Christoph König eröffnet sein Hofmannsthal-Buch mit einem Kapitel, das „Philologie und Poesie“ ineinander liest, in einer Zeit, in der „nun Philologie und Bildung einander fremd gegenüberstehen“.53 Jede wissenschaftliche Bestimmung literarischer Autonomie oszilliert (wie ihr Forschungsgegenstand selbst) zwischen Relevanzanschlüssen (an Wertsysteme, politische Programme, Leitideen, Förderpolitik etc.) und andererseits der Scheidung eines engen, spezifischen Literaturbegriffs von einem extensiven Textkorpus, mit Gerd Antos könnte man insofern auch von „wissenschaftlicher Autonomie“ sprechen.54 Da die Germanistik eine Methodengeschichte der Literaturwissenschaft in stärkerem Maße etabliert hat als die Romanistik, bleibt die Übertragbarkeit des Forschungsstandes auf eine Fremdsprachenphilologie und insbesondere auf die idealistische Neuphilologie der 1920er Jahre noch zu leisten.
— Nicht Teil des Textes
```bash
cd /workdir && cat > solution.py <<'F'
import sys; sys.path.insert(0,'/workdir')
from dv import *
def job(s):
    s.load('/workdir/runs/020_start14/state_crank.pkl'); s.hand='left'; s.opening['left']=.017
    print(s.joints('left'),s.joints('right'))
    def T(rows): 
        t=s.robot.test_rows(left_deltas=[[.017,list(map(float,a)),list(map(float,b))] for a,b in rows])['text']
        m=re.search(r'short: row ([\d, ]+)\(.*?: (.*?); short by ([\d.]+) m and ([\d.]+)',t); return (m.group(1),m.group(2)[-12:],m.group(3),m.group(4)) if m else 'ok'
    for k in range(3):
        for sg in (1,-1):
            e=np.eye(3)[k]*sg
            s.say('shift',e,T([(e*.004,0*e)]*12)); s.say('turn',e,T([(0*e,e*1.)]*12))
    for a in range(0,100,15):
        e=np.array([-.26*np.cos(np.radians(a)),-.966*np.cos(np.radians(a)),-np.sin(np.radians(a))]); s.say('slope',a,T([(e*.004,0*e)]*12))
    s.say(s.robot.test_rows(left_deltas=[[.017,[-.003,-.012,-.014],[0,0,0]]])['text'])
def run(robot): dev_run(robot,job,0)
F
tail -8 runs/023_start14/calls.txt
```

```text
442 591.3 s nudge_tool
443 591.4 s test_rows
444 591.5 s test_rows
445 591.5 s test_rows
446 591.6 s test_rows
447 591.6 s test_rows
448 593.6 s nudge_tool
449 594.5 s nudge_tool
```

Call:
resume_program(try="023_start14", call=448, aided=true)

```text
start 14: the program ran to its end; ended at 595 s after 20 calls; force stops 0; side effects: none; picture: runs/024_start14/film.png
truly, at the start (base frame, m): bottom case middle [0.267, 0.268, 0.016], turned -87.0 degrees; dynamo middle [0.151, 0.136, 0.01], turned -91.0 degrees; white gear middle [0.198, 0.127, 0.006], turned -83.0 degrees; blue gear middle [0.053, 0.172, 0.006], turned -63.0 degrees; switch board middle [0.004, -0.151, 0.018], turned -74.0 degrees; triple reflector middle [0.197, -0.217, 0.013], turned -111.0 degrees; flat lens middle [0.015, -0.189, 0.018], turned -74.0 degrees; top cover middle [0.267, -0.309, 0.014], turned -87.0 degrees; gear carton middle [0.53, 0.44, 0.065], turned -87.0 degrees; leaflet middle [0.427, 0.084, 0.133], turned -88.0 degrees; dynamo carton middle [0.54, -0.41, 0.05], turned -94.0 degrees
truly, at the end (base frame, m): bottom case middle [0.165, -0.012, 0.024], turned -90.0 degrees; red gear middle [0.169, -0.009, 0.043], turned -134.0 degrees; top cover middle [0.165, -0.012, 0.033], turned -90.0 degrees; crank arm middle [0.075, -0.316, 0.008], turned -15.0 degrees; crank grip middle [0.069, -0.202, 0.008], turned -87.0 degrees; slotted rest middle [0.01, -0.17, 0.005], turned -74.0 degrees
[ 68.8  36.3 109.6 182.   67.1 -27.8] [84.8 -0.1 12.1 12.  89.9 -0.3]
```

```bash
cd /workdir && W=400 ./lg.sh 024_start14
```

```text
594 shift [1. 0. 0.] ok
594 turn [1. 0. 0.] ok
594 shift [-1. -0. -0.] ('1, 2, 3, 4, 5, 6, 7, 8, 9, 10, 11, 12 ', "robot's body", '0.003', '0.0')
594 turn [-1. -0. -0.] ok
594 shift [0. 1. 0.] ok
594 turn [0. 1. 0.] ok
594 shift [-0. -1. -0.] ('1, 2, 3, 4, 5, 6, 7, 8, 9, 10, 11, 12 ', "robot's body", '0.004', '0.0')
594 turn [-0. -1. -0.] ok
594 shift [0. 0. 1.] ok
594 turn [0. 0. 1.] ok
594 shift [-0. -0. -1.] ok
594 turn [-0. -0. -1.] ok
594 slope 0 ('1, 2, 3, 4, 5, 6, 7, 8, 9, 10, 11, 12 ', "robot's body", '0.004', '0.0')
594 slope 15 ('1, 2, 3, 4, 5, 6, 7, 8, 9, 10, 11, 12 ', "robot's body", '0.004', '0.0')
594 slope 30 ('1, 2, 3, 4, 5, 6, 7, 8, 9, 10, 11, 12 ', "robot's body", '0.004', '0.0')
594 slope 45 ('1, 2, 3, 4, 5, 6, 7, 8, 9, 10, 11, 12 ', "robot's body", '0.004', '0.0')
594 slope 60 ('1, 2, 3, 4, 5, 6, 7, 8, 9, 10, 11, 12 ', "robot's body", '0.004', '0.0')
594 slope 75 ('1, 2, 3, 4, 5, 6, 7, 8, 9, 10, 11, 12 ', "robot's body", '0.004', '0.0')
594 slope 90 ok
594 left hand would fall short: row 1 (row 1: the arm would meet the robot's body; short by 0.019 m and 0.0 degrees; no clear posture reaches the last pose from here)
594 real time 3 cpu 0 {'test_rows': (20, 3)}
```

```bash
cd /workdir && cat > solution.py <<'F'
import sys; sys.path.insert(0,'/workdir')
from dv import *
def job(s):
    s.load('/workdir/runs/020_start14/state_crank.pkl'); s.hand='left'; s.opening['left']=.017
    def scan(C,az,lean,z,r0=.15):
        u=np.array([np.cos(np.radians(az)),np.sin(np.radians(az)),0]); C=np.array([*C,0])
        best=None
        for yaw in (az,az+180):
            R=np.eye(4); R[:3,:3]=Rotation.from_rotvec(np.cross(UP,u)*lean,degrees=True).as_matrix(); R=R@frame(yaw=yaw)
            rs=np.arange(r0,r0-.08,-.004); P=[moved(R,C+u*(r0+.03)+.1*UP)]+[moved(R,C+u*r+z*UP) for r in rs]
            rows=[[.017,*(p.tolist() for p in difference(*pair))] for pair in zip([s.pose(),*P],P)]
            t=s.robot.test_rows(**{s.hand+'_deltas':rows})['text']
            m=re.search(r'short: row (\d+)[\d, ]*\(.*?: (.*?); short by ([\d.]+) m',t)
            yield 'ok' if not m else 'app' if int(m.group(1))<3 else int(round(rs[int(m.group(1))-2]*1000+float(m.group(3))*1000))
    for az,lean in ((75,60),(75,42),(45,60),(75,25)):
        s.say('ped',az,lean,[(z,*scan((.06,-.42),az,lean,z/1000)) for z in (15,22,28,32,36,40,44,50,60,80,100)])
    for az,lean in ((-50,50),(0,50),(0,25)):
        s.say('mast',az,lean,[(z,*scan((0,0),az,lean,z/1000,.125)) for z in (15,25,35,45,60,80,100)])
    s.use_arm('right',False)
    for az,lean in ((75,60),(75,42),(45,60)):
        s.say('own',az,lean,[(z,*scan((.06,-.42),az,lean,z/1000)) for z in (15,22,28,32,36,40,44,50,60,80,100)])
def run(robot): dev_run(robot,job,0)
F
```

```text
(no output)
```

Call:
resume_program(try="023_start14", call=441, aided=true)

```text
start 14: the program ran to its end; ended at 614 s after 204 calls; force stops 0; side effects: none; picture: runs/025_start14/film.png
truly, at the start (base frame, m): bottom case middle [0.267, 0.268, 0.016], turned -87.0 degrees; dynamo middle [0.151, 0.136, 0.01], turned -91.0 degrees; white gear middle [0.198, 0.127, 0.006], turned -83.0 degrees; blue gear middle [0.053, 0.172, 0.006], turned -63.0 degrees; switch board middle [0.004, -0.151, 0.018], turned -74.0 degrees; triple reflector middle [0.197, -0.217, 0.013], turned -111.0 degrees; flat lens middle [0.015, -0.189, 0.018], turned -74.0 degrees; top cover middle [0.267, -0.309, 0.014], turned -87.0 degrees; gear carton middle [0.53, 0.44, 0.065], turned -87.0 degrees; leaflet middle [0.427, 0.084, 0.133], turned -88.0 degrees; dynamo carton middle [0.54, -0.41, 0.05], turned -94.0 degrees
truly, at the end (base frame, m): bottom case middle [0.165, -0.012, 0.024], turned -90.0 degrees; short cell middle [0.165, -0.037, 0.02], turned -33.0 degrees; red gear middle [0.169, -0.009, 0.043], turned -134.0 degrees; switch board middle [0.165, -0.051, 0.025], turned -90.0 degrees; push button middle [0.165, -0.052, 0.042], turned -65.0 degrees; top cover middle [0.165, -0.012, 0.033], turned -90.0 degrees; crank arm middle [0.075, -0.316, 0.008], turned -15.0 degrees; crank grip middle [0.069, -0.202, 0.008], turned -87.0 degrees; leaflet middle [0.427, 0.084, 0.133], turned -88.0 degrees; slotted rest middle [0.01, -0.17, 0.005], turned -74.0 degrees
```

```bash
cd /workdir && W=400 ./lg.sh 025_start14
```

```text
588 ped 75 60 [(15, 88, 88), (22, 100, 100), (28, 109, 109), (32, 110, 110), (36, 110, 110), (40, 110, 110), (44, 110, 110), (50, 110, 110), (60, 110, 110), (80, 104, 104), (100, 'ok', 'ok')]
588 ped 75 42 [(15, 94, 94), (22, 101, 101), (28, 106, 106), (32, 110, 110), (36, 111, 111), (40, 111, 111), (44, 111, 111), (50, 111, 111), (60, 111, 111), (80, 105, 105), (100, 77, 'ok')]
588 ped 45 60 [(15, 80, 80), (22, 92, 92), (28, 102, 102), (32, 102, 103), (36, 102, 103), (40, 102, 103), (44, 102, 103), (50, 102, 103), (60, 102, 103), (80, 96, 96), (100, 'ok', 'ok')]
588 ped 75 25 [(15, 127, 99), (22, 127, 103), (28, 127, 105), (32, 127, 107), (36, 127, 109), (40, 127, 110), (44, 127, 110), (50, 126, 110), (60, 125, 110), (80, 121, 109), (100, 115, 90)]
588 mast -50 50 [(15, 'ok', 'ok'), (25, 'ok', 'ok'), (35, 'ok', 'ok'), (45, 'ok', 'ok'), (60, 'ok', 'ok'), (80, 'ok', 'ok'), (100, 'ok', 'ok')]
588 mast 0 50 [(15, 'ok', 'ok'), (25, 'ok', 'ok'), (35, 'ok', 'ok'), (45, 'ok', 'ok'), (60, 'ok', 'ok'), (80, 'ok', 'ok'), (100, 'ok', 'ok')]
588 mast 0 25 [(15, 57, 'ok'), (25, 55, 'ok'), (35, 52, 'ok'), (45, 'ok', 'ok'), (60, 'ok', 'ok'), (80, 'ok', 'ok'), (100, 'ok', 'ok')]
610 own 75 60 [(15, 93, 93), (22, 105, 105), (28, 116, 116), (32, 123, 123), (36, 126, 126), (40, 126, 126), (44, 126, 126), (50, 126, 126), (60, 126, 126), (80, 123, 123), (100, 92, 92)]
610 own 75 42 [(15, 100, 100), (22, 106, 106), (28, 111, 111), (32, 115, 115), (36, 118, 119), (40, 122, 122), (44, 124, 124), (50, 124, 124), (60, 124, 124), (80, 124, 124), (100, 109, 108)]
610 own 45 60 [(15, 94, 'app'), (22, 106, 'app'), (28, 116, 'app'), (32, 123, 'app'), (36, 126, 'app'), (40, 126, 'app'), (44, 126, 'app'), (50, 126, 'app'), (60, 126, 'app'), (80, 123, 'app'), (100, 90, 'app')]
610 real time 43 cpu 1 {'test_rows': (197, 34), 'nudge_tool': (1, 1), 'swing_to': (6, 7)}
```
Germanistische Autonomiedebatten gingen in der hohen Zeit der Literaturtheorie wohl bewusster mit deren jeweiligen historisch-philosophischen Kontextualisierung um und unterlagen nicht im gleichen Maß der Absolutsetzung des jeweiligen Autonomiekonzepts wie die deutsche Romanistik, die zwischen Mallarmé, den Avantgarden, dem Nouveau-Roman und den Ausläufern der Neo-Avantgarden der 80er Jahre allerdings auch einem grundlegend anderen Kanon literarischer Autonomie gegenüberstanden. Eine Diskursgeschichte literarischer Autonomie aus einer wissenspoetologischen Perspektive des 21. Jahrhunderts bleibt noch zu schreiben. Sie hat davon auszugehen, dass auch Autonomie- (und Heteronomie-) Bestimmungen von Literatur und historische Verschiebungen des Begriffsfeldes immer dialektisch von der diskursiven Auflösung des Einteltextes abgrenzen, sich aber hierfür auf Wissensdiskurse beziehen müssen. So äußert sich Adorno ja ebenso über seine Gegenwart wie über seinen Gegenstand, wenn er schreibt: „Die Funktion der Kunst in der gänzlich funktionalen Welt ist ihre Funktionslosigkeit; purer Aberglaube, sie vermöchte direkt einzugreifen oder zum Eingriff veranlassen.“55

Analog zum anglo-amerikanischen New Criticism bleibt das geistesgeschichtlich-idealistische Beharren auf literarische Autonomie in Deutschland nach 1945 durchaus bestehen. Zwar mussten Germanisten und Romanisten ins Exil oder in die innere Emigration, wenn sie nicht Opfer von Berufsverbot oder Verfolgung wurden. Dennoch gilt es, die methodengeschichtliche Kontinuität des Autonomiekonzepts zu erklären, die nach 194556 die völkisch diskreditierte Geistesgeschichte durch werkimmanente Interpretationsverfahren (unter weitgehender Aufgabe der lebensphilosophischen Anbindung) ablöste, die in den 50er und 60er Jahren dominant blieb; die Fachgeschichte der Germanistik untersuchte dies etwa für die politische Haltung einiger Fachvertreter. So wie die deutsche Nachkriegsarchitektur das Bauhaus-Projekt pragmatisch in den Wiederaufbau integrierte, ohne freilich Modernität als Lebensreform noch ernst zu nehmen, so schlug sich nun die Beschäftigung mit dem „sprachlichen Kunstwerk als solchem“ abgelöst von den tieferen philosophischen Prämissen unter anderem als Editionswissenschaft (Trunz), über eine typologisierende Poetik (Kayser), humanistische Studien (Staiger), Ästhetikgeschichten (Kindermann) und gattungsgeschichtliche Forschung (von Wiese) nieder.

Mit dem Moment 1970 ist eine bis heute fortwirkende Generationenabfolge57 in Germanistik wie Romanistik benannt, die Textimmanenz bedient sich nun stärker linguistischer bzw. allgemein strukturalistischer Verfahren, um Text- und Gattungsstrukturen zu untersuchen (die bereits in den 1960er Jahren erarbeiteten Methoden setzen sich nun durch, etwa mit Lämmert, Hamburger und Stanzel), was zunächst nicht mehr als ein idealistisches Forschungsprogramm gesehen werden kann. Literaturprogramme nehmen insbesondere in Frankreich literaturtheoretische Debatten auf, so dass sich hier Gegenstandsbereich und Methodeninventar vermischen, aber auch an Versuchen von Literaturtheorien in der Folge, ein spezifisch literarisches Engagement zu begründen, wie Tel Quel.58 Textautonomie und Lebenswissen sind längst auseinandergetreten.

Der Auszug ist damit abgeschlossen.